O sea, que es necesario tener en cuenta las razones de los creyentes religiosos, así como de los expertos en el tema, caso de Paulan Stärcke o de Udo Schuklenk. La psiquiatra Stärcke tiene una experiencia amplia en la valoración de solicitudes de eutanasia hechas por enfermos mentales, habitualmente deprimidos crónicos. Y señala, entre varias ideas de interés, que muchos enfermos se sienten aliviados simplemente por el hecho de saber que tienen la eutanasia a su alcance, que el mero hecho de ser evaluados para ello les sirve de bálsamo y no van más adelante… La tensión dialéctica que preside estos asuntos quedaría incompleta sin tener en cuenta las razones de los demandantes y sus allegados, como es el caso de la cineasta Elena Lindemans, cuya madre se suicidó en el año 2002 tras haber pedido la eutanasia durante largo tiempo. Lindemans ha hecho un documental tan duro —¡muestre y no declare!— como interesante, titulado Las madres que se tiran al vacío desde sus apartamentos(Moeders springen niet van flats, 2013), de visión obligada. El trabajo de Lindemans percute de forma enérgica sobre el drama social y familiar que deja tras de sí el suicida confrontado con esa asepsia e higiene que exhala la eutanasia. 

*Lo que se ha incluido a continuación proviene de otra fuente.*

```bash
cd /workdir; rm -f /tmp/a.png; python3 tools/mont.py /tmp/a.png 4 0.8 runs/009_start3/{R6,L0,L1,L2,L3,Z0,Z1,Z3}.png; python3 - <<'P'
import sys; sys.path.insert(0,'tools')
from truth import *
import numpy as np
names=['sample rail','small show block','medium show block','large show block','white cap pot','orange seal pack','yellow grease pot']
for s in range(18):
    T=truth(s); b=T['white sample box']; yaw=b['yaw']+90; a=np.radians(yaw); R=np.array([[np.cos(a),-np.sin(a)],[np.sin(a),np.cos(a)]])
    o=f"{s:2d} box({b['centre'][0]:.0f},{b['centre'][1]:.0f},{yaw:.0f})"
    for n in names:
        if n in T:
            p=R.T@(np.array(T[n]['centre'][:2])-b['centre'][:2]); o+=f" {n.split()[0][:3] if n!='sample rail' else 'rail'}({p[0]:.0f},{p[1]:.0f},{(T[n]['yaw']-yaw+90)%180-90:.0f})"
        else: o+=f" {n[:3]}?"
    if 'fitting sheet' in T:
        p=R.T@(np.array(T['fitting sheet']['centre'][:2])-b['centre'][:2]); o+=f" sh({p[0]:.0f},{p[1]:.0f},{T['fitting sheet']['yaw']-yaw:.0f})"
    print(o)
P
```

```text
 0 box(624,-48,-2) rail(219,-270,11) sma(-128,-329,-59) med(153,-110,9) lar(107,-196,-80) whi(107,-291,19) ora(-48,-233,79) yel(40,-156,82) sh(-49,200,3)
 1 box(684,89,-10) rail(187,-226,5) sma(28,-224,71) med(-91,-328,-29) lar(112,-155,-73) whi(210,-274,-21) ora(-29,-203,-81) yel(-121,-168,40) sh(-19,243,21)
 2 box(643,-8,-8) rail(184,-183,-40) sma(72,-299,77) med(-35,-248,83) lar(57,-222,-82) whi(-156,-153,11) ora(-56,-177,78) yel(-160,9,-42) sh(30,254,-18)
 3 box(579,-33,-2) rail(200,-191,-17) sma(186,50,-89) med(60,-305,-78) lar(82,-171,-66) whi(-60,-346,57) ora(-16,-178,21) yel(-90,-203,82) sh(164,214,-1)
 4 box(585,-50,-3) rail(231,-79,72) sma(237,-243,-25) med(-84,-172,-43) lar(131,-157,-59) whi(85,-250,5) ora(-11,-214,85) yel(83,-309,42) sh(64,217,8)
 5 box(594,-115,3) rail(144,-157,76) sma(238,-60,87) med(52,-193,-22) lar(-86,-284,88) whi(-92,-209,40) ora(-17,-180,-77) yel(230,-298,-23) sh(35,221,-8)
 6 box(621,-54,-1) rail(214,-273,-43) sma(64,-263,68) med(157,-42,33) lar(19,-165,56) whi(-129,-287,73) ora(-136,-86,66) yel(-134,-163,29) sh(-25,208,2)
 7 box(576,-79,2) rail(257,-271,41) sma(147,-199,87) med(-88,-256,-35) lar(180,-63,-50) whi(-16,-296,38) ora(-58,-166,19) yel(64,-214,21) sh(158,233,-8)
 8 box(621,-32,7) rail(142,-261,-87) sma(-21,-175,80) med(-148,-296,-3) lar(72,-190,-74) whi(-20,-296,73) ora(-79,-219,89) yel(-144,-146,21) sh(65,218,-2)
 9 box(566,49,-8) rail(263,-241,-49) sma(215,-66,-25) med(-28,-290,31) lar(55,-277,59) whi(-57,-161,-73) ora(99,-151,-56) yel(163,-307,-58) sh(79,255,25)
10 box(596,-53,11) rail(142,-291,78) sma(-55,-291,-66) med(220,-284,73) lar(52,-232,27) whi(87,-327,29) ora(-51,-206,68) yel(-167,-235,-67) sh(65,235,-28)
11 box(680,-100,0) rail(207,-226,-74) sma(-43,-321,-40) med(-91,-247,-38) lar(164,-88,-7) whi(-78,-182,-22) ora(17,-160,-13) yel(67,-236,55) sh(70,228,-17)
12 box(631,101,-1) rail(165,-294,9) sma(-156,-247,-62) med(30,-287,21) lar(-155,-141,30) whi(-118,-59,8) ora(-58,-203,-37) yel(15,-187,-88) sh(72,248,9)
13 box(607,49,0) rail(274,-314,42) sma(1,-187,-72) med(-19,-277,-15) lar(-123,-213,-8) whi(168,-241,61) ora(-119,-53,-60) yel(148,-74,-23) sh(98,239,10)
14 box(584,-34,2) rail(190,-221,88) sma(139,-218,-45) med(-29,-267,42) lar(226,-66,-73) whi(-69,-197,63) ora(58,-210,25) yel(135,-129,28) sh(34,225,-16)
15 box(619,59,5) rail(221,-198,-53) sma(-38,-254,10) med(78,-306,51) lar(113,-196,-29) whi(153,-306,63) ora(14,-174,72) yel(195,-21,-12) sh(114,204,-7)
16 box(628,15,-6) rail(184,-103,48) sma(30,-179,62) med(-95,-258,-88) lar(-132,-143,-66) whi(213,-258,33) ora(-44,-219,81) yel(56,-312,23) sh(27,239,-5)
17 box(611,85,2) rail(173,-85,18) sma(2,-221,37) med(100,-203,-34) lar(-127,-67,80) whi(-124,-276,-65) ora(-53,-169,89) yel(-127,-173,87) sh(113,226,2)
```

En los últimos meses de 2016 el Gobierno holandés dio pasos para regular la posibilidad de poner fin a la vida simplemente «por cansancio de vivir», lo que supone una alteración cualitativa y sustanciosa de la fenomenología del asunto. Es cierto que autorizar el derecho a morir por cansancio (¡o por lo que sea!) supone un reconocimiento del principio de autonomía del individuo y todo apunta a que una sociedad civilizada ha de garantizar esas libertades, pero también hay que asegurar que esa decisión sea, permítaseme el oxímoron, un «acto de libertad» y no esclava de una imperiosa necesidad. Y es que en el cajón «cansancio de vivir» pueden confundirse sufrimientos insoportables emanados de enfermedades incurables con la percepción de ser una carga para ciertos sistemas sociales acunados por el egoísmo o las meras rentabilidades. Y estas situaciones no deben ser autorizadas a resolverse de un modo tan distante de lo que son sus correctas soluciones.